Tuesday 7 July 2020

Living alone!

This weird period continues...over the last day I had some very odd requests...some by phone , some by text. Some of them are asking me to buy some strange things. Do I really need sun tan cream? Or hair removal stuff? Or various insect killers? The presumption seems to be that I can’t get to the shops so I must need help in buying essential supplies. In fact I can still get out to the shops if I need to but really the only person who knows what I do need right now is me clearly. Old friends I haven’t been in touch with for years seem to be worrying about my solitary state....there is no need to. I am used to being on my own....in fact it’s preferable to some people’s company.
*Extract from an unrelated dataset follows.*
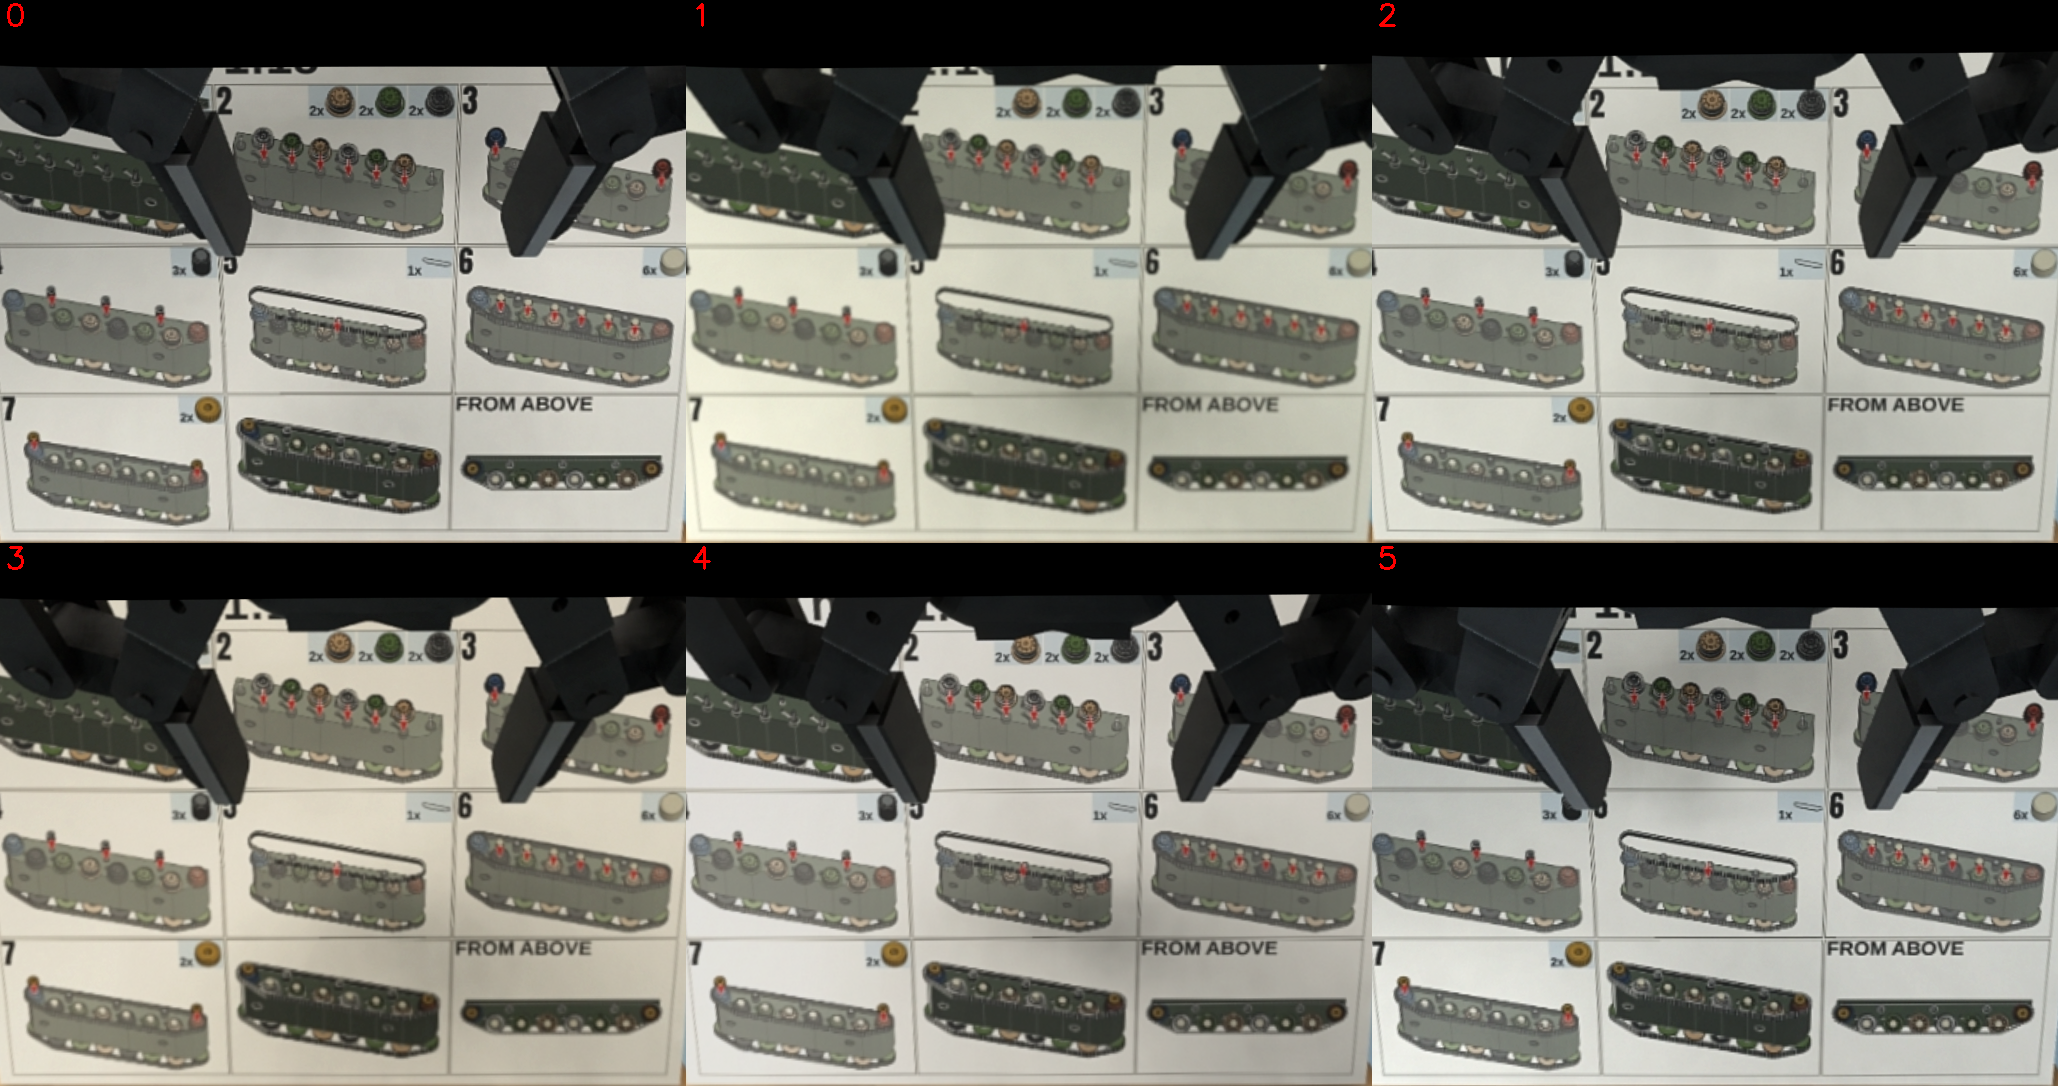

A brief conversation with an old friend yesterday confirmed my impression at the weekend that Cornwall really is full. People who are usually abroad at this time of the year are choosing Cornwall as a safer place to visit. And we really are very full indeed, it’s not an illusion...and it’s not even August....our season has started already...brought on by glorious sunshine. I’m glad for those people who will survive financially as a result but I refuse to feel guilty because I have a large empty house and garden. I know I am fortunate in this but it’s only happened because my loved ones have died.....and I would much rather they hadn’t. I miss them. But life is still good, I know I’m fortunate but having guests, paying or not is not going to make my life better...I am perfectly happy on my own...honestly!


- Posted using BlogPress from my iPad

5 comments:

UKViewer said...

The blandishments of retailers to people living alone, might arise due to trolls reading your blog and deciding that you obviously need their services.

I too am alone today, my spouse had a stroke yesterday evening and is in a specialist stroke unit, miles away. I wasn't allowed to go with her and can't visit, so perhaps I can now have empathy for the thousand of families who have had similar experience in recent months.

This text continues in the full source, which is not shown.